Small-Format Value
Supermarkets standing alongside dollar stores, closeout merchants and a chain of small discount stores. This could only happen in a category labeled small-format value retailers.
Trader Joe’s, Aldi and Save-A-Lot are limited-assortment grocers, but it is unlikely that regular shoppers of a Family Dollar or Dollar General would wander into a Trader Joe’s. Many consumers in this segment might otherwise be at Walmart; Kantar Retail’s Mary Brett Whitfield notes that surveys of Walmart shoppers show that dollar stores are their most frequent alternative.
Consumables are a small but important category at dollar and closeout stores, but it is the household cleaners, laundry products and the like that are critical. Food items, whether packaged dry goods or frozen/refrigerated products, can be found in most of them, but not fresh produce or meat. West Coast-based 99 Cents Only is an exception, with 54 percent of its volume coming from the food and grocery category.

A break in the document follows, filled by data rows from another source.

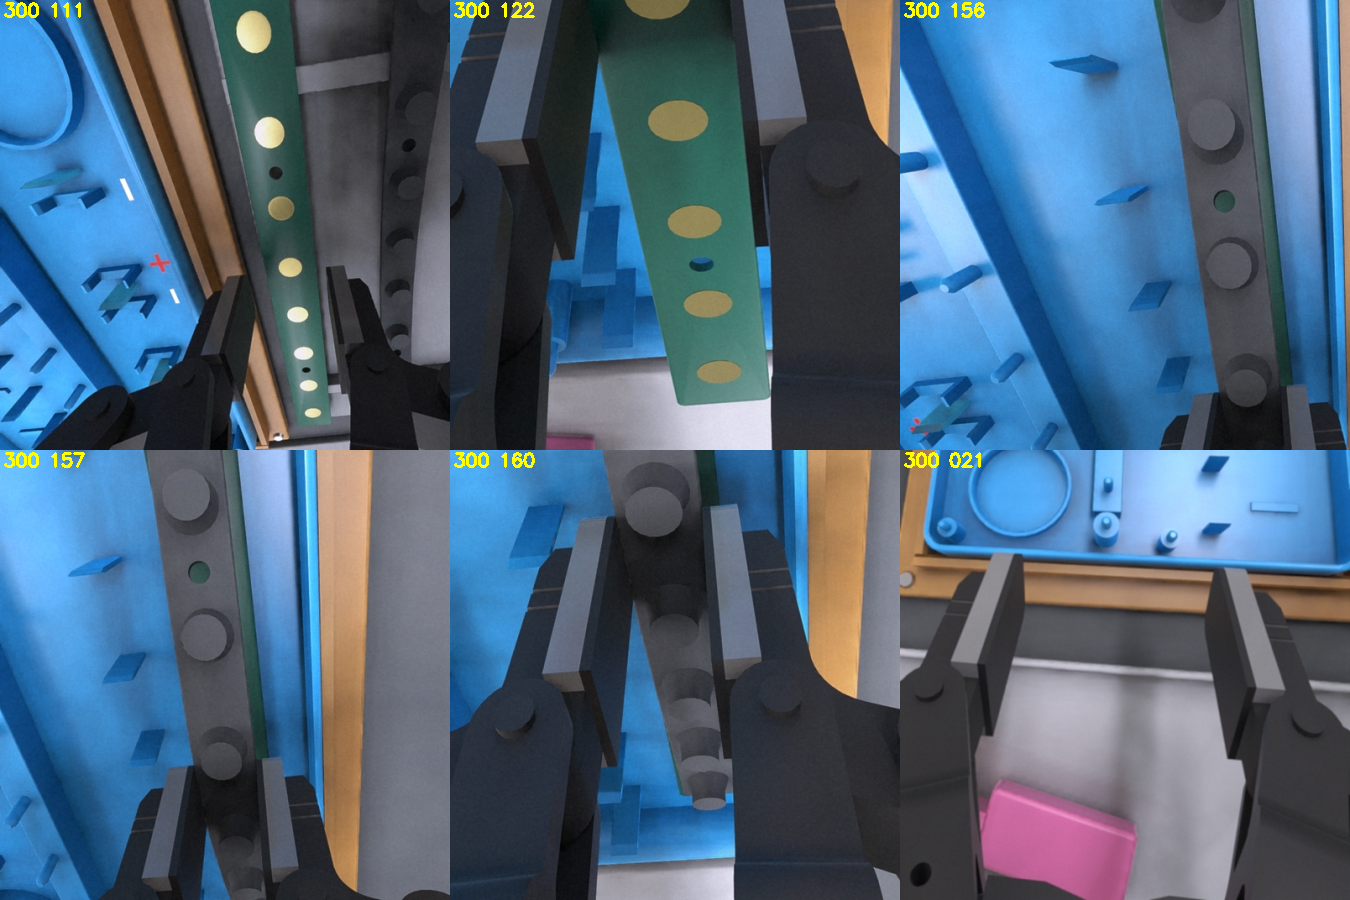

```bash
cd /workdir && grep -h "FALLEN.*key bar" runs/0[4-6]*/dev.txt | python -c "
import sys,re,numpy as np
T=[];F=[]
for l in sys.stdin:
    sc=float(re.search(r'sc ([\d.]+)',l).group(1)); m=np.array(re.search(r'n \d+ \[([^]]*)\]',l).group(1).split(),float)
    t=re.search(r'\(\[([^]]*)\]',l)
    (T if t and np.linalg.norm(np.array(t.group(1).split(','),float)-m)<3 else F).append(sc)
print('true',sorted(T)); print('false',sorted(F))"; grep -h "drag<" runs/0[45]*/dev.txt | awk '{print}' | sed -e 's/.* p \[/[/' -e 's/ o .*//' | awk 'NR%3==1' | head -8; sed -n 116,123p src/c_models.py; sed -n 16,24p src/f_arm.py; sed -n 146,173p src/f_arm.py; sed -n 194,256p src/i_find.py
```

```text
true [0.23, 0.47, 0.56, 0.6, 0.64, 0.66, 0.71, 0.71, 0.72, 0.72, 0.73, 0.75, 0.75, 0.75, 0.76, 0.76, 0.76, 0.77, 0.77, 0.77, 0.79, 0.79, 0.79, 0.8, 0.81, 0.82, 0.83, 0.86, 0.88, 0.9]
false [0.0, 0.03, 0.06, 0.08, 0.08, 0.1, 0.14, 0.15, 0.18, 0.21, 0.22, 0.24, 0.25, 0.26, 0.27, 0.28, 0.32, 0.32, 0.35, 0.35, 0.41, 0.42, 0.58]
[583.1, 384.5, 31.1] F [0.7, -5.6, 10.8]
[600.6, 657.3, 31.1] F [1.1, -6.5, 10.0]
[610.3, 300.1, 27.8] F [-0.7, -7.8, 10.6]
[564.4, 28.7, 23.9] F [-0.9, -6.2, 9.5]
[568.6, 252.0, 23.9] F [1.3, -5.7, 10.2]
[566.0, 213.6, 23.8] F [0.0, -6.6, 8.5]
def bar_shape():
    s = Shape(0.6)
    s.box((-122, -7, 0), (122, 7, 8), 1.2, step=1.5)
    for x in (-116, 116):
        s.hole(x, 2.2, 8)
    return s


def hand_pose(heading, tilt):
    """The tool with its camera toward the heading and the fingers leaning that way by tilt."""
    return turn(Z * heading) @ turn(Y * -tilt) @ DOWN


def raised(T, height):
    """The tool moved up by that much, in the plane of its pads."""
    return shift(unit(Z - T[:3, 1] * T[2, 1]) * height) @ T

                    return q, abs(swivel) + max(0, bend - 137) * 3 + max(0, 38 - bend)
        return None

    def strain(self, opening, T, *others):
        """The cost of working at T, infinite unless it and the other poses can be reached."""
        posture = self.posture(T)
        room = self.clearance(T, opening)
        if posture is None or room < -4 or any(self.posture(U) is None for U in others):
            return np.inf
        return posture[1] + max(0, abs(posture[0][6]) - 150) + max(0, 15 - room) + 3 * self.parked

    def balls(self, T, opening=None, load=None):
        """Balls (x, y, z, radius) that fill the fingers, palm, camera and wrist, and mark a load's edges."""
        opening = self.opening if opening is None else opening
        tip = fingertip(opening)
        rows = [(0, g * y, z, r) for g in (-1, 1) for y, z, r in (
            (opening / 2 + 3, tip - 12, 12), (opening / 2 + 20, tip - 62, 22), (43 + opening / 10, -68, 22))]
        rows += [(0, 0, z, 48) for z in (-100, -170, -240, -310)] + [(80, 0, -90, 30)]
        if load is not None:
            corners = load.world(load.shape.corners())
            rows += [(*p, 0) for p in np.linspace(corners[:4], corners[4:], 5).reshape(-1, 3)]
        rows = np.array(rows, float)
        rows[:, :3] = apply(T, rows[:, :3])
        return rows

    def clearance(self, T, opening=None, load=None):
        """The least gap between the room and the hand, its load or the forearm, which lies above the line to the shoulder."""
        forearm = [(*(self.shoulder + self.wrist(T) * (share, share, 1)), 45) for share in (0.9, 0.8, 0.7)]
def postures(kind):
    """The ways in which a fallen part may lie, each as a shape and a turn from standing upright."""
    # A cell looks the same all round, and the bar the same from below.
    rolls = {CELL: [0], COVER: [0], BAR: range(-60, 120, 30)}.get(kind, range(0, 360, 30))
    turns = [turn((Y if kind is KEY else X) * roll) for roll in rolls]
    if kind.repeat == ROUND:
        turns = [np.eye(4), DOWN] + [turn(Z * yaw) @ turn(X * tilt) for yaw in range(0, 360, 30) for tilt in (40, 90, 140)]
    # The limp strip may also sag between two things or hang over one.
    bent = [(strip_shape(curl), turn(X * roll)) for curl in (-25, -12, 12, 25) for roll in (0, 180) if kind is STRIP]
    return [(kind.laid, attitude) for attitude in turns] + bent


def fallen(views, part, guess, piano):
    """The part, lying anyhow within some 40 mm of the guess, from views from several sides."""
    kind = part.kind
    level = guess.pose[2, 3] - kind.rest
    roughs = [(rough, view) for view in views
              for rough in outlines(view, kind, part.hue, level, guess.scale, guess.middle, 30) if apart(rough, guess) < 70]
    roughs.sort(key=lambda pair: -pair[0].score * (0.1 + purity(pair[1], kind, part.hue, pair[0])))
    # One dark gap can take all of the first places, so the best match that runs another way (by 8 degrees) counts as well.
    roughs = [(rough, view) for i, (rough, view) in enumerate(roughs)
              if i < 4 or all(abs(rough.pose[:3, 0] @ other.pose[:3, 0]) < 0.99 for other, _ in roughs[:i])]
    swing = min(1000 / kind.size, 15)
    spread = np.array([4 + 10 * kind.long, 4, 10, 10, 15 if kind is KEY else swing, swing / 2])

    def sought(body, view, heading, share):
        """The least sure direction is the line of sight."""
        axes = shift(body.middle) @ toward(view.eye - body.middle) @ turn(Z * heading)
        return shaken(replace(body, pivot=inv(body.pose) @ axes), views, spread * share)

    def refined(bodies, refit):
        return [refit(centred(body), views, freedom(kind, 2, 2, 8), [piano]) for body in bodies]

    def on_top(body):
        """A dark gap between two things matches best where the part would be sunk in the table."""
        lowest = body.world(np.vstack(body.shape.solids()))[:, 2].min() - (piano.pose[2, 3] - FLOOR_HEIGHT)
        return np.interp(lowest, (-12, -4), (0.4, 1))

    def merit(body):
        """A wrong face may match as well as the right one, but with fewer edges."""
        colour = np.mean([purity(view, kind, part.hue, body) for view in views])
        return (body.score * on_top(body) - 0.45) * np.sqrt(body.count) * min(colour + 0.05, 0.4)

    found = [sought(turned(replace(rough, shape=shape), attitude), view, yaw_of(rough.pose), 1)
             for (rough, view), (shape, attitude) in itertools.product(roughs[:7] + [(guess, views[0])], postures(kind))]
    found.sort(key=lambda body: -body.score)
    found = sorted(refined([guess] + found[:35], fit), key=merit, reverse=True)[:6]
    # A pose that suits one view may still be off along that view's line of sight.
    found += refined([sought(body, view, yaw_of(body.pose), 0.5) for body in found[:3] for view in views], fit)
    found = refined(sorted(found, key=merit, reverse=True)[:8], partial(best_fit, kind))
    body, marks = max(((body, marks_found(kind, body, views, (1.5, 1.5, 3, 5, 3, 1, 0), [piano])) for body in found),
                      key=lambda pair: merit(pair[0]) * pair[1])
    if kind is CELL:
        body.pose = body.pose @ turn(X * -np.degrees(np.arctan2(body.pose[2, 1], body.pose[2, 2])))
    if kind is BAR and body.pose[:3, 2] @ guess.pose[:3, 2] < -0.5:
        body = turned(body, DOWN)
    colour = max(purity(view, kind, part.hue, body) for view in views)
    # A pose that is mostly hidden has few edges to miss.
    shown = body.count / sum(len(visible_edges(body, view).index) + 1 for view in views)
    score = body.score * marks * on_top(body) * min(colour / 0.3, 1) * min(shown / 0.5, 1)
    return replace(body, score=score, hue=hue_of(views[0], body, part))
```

Averaging around 15,000 sq. ft., Trader Joe’s, Aldi and Save-A-Lot stores are roughly three times larger than typical Dollar General, Family Dollar and Dollar Tree units and about 40 percent smaller than Big Lots and 99 Cents Only locations. When discussing rivals, the non-supermarket small-format value players make little or no mention of grocers — but when they do, they point to the “dollar zone” and similar sections.
Much has been made of how well dollar and closeout stores fared in the recession but, like value apparel retailers, they counter that business is actually better in good times when margins can be widened. “We are definitely a fan of an improving economic environment,” says Big Lots CFO Joe Cooper, who could be speaking for the industry as a whole. “We believe we would flourish much more in an expanding economy.”